Create Miniconda Environment

We recommend installing miniconda for managing Python environment, yet pyTAGI works well with other alternatives.

  1. Install miniconda by following these instructions
  2. Create a conda environment
    conda create --name your_env_name python=3.10
    
  3. Activate conda environment
    conda activate your_env_name
    

PyPI Installation

  1. Create conda environment
  2. Install requirements
    pip install -r requirements.txt
    
  3. Install pyTAGI
    pip install pytagi
    
  4. Test pyTAGI package
    python -m python_examples.regression_runner

NOTE: This PyPI distributed version does not require the codebase in this repository.
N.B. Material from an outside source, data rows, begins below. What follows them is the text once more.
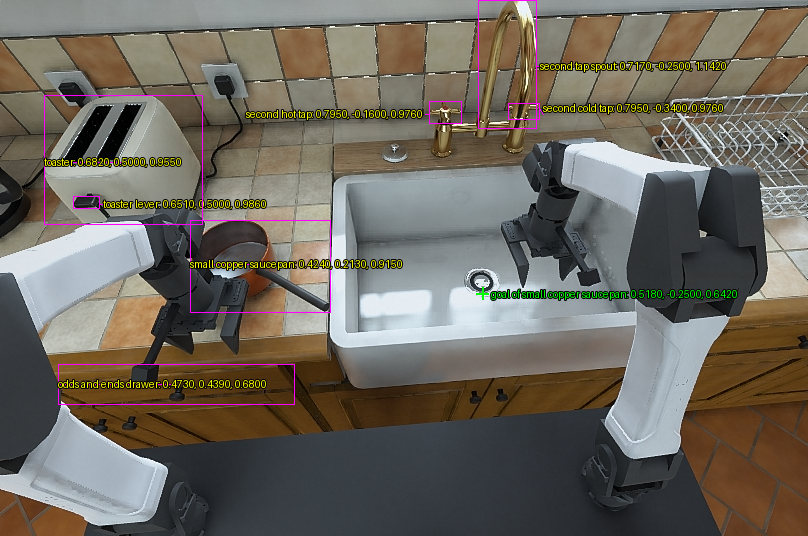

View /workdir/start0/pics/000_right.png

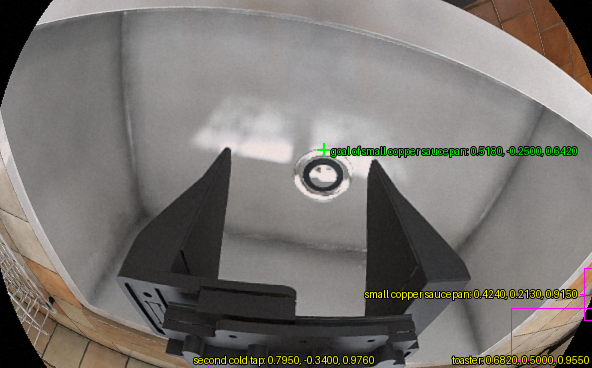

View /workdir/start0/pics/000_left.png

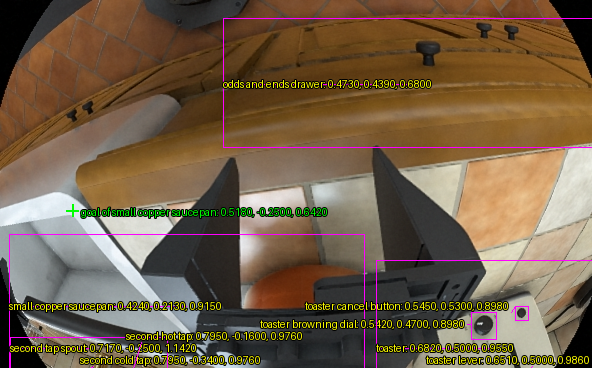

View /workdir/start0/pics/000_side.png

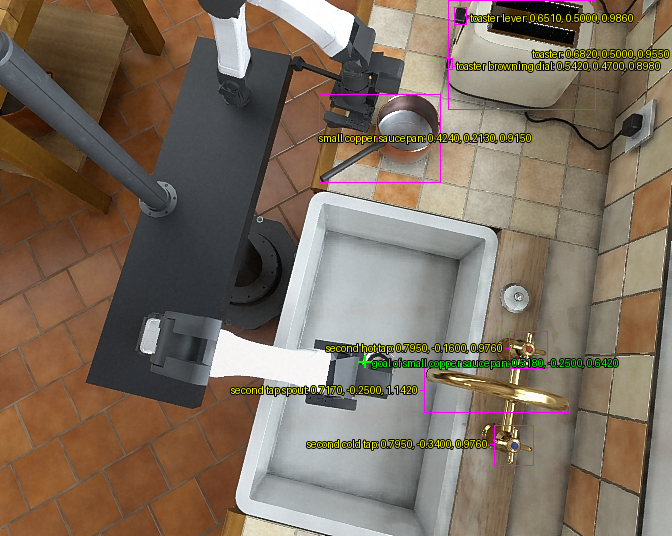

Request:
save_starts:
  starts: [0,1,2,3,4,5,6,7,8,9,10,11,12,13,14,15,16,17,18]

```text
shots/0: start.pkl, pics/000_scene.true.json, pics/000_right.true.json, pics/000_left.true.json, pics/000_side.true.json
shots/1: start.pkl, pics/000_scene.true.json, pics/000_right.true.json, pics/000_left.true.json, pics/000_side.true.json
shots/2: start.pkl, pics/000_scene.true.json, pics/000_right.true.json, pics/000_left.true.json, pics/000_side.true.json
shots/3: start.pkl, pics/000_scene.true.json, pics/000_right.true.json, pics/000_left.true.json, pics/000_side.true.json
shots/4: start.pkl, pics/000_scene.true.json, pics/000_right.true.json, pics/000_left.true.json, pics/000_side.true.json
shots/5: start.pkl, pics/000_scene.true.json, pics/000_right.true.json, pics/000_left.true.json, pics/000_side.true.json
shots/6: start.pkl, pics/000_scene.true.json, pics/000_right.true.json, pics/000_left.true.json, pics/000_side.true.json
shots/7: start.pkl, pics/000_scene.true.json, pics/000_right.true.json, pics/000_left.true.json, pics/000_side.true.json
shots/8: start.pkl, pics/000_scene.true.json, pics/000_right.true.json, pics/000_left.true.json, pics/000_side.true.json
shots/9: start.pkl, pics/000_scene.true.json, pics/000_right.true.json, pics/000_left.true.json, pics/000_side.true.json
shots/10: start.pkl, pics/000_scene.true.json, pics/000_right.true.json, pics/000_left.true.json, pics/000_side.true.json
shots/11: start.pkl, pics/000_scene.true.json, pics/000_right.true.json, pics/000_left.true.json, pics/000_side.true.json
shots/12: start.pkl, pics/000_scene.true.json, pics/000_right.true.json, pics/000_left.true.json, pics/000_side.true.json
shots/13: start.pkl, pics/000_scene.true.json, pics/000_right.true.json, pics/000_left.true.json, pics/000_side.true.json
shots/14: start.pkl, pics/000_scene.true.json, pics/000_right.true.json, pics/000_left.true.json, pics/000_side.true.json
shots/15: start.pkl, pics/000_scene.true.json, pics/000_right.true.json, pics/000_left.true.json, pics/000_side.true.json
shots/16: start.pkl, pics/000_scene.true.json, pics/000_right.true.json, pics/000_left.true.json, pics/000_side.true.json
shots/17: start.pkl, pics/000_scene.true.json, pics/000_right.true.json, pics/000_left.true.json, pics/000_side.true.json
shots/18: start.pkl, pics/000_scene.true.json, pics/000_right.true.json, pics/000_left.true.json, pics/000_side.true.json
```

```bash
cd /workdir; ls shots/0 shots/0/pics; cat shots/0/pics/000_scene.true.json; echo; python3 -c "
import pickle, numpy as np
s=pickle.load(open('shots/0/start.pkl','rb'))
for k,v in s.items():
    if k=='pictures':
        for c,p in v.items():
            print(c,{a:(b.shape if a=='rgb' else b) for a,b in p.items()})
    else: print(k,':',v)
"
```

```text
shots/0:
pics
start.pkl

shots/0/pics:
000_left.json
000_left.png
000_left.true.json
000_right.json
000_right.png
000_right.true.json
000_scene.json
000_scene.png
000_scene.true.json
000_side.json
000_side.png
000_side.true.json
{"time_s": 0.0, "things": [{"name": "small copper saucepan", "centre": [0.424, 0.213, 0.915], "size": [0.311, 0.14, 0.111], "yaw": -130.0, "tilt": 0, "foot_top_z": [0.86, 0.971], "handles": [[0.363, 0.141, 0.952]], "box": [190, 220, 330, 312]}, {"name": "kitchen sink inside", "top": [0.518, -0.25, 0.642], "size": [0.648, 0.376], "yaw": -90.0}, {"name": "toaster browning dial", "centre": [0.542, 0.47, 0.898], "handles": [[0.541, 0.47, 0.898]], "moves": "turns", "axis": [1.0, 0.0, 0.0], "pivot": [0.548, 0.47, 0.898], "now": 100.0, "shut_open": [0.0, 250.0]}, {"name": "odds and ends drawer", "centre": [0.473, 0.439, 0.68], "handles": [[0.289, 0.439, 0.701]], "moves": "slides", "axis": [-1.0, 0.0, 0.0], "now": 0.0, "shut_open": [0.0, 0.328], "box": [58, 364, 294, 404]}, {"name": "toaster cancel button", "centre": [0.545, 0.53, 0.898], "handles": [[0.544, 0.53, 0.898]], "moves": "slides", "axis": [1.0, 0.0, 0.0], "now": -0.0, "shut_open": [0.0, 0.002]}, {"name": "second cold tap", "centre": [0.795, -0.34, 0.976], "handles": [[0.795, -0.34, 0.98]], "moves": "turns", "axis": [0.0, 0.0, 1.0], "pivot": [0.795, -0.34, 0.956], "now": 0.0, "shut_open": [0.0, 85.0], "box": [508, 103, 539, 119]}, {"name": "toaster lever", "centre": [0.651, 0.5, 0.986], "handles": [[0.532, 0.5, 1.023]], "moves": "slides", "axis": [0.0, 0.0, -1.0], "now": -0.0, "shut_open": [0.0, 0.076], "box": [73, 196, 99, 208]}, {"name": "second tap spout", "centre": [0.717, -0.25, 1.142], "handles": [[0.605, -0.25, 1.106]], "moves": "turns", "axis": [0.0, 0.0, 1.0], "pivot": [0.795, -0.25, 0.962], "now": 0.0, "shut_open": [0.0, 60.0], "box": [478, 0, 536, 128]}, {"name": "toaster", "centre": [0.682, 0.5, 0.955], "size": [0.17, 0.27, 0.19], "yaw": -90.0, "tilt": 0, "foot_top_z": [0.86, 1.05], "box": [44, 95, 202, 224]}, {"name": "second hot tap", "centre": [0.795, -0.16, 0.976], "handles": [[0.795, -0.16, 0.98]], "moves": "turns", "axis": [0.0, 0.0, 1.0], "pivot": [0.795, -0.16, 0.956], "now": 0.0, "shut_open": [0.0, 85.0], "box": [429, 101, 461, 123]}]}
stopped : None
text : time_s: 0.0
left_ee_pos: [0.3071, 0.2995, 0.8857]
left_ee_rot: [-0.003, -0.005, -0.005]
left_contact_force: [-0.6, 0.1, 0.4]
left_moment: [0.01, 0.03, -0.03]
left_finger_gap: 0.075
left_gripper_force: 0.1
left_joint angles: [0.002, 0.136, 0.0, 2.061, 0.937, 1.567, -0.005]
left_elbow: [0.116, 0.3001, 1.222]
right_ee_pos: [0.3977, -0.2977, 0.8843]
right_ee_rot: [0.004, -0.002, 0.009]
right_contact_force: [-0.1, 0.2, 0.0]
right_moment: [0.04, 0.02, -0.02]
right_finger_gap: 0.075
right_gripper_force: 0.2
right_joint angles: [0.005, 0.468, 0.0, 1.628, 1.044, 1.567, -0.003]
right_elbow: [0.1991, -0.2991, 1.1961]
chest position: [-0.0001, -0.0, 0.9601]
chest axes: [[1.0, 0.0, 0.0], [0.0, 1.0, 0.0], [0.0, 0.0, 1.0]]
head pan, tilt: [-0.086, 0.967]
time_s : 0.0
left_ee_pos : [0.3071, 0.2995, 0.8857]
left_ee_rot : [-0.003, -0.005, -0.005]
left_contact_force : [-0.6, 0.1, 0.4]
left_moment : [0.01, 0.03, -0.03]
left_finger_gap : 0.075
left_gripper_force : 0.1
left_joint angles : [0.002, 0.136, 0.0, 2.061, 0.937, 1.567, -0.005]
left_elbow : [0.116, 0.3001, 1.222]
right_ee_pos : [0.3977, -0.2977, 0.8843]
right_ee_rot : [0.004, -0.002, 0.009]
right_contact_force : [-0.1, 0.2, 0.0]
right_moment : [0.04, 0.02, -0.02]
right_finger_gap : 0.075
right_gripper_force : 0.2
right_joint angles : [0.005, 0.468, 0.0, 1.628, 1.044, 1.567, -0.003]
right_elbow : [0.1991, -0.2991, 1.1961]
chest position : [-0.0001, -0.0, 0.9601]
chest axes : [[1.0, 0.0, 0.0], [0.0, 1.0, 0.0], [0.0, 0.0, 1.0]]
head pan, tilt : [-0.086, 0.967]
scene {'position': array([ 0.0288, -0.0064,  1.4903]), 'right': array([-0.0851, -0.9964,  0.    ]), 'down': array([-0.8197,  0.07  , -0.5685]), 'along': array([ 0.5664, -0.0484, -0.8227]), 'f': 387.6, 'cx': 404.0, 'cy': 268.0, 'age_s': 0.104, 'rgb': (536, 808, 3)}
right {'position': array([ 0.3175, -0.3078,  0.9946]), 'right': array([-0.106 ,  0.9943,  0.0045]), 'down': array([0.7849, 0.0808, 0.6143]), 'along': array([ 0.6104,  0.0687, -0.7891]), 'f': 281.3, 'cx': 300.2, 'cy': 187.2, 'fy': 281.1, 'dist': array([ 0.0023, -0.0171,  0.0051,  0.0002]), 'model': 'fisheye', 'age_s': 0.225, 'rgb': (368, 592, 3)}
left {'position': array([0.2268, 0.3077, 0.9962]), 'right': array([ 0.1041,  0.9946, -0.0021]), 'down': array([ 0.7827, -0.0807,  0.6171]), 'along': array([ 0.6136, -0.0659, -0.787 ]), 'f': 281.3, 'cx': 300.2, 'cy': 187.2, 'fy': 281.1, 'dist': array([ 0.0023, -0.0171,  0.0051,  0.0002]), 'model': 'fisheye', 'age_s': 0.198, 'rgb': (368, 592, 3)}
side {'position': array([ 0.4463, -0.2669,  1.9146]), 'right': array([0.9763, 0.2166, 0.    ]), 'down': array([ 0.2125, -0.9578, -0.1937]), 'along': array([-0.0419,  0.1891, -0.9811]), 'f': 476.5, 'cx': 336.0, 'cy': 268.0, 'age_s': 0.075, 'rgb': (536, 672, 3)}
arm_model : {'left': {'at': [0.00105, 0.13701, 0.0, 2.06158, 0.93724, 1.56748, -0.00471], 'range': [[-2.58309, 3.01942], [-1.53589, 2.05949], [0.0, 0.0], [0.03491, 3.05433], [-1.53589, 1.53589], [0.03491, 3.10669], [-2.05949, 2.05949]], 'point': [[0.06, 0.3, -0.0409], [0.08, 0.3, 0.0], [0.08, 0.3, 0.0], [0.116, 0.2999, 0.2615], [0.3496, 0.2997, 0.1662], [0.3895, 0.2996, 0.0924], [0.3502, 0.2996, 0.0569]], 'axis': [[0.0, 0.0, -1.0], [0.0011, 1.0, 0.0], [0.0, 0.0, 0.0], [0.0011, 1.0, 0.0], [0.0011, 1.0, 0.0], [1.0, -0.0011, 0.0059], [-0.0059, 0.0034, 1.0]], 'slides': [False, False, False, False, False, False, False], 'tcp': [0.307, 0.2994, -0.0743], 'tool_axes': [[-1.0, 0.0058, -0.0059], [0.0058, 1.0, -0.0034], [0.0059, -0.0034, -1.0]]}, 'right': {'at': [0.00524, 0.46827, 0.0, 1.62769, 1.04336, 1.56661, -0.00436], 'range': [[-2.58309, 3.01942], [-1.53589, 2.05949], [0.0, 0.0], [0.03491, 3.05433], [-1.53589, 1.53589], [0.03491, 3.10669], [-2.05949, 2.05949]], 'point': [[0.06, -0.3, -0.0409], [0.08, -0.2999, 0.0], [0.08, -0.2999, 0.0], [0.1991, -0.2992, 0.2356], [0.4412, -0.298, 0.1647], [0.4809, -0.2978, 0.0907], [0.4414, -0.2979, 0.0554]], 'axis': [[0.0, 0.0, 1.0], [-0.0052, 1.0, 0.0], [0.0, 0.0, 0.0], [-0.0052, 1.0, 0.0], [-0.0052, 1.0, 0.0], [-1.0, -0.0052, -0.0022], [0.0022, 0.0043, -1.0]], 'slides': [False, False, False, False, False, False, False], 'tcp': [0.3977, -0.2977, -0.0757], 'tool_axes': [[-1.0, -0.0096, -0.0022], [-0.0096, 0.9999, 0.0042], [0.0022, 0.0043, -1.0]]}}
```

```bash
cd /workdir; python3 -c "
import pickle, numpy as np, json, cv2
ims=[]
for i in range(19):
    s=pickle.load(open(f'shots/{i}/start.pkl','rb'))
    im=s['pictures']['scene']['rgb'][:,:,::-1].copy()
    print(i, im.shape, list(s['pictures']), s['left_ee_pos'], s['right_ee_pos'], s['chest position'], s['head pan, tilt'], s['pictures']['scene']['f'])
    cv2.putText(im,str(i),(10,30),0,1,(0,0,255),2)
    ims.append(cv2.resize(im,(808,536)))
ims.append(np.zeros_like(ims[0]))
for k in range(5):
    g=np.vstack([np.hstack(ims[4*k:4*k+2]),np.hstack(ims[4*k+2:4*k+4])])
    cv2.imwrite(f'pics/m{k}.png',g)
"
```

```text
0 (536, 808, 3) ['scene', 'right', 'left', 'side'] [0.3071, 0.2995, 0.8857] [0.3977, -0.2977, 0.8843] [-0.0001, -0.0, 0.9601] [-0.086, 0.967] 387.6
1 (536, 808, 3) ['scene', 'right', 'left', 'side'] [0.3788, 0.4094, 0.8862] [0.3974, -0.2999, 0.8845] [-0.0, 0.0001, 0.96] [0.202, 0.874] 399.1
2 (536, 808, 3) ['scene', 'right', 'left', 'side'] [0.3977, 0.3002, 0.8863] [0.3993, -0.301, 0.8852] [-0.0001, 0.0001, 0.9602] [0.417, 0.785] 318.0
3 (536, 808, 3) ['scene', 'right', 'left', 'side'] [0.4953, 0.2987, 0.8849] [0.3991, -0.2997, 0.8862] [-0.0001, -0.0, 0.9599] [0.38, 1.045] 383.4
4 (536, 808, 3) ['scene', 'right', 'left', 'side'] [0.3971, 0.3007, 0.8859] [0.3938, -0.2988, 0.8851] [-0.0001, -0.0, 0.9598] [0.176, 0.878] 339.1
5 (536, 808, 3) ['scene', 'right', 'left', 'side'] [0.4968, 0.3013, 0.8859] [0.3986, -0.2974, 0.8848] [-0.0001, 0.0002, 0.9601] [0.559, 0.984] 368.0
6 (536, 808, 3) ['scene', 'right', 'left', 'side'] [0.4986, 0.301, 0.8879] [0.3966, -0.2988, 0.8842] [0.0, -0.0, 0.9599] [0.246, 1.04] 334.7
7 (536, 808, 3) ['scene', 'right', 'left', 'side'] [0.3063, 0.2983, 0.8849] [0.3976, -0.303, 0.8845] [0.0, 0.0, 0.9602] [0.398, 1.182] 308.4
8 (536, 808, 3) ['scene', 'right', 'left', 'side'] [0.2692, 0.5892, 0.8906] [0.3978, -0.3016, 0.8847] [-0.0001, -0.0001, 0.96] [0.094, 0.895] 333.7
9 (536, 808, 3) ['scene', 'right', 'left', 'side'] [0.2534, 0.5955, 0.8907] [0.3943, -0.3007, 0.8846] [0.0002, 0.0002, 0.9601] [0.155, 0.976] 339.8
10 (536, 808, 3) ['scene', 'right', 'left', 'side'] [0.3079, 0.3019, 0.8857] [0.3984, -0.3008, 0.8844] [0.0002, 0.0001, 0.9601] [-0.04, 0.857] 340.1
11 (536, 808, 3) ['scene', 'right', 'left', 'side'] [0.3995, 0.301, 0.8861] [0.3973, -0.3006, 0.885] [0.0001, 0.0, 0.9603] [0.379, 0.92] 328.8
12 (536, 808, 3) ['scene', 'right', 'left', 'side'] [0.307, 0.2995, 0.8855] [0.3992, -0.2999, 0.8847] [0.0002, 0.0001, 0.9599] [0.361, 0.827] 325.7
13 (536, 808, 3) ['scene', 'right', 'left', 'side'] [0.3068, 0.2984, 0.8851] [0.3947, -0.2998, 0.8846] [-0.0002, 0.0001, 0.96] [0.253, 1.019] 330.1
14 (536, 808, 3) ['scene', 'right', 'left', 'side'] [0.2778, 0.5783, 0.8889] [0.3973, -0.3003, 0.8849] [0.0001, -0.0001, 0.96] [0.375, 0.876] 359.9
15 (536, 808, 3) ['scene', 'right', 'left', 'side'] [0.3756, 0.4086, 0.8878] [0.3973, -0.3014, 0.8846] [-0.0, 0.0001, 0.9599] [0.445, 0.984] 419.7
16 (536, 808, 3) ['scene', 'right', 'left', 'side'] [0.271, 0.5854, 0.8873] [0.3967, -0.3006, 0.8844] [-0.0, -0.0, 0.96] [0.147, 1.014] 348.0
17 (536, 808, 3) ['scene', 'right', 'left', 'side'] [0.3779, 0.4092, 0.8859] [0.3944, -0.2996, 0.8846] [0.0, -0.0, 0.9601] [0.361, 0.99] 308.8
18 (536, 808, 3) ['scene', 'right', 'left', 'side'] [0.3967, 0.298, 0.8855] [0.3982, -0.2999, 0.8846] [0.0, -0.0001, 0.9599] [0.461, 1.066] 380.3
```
The developers can create their own applications (see python_examples).

Local Installation

  1. Clone this repository. Note that git submodule command allows cloning pybind11 which is the binding python package of C++/CUDA.
    git clone https://github.com/lhnguyen102/cuTAGI.git
    cd cuTAGI
    git submodule update --init --recursive
    
  2. Create conda environment
  3. Install requirements
    pip install -r requirements.txt
    
  4. Install pyTAGI package
    pip install .
  5. Test pyTAGI package
    python -m python_examples.regression_runner

cuTAGI Installation

cuTAGI is the native version implemented in C++/CUDA for TAGI method. We highly recommend installing cuTAGI using Docker method to facilitate the installation.

Docker Build

  1. Install Docker by following these instructions
  2. Build docker image
  • CPU build
    bash bin/build.sh
  • CUDA build
    bash bin/build.sh -d cuda

*NOTE: During the build and run, make sure that Docker desktop application is opened. The commands for runing tasks such as classification and regression can be found here

Ubuntu 20.04

  1. Install CUDA toolkit >=10.1 in /usr/local/ and add the CUDA location to PATH. For example, adding the following to your ~/.bashrc

    export PATH="/usr/local/cuda-10.1/bin:$PATH"
    export LD_LIBRARY_PATH="/usr/local/cuda-10.1/lib64:$LD_LIBRARY_PATH"
  2. Install GCC compiler by entering this line in Terminal

    sudo apt install g++
  3. Install CMake by following these instructions

  4. Build the project using CMake by the folder cuTAGI and entering these lines in Terminal

    cmake . -B build
    cmake --build build --config RelWithDebInfo -j 16

Windows

  1. Download and install MS Visual Studio 2019 community and C/C++ by following these instructions

  2. Install CUDA toolkit >=10.1 and add CUDA location to Environment variables (see Step 5.3)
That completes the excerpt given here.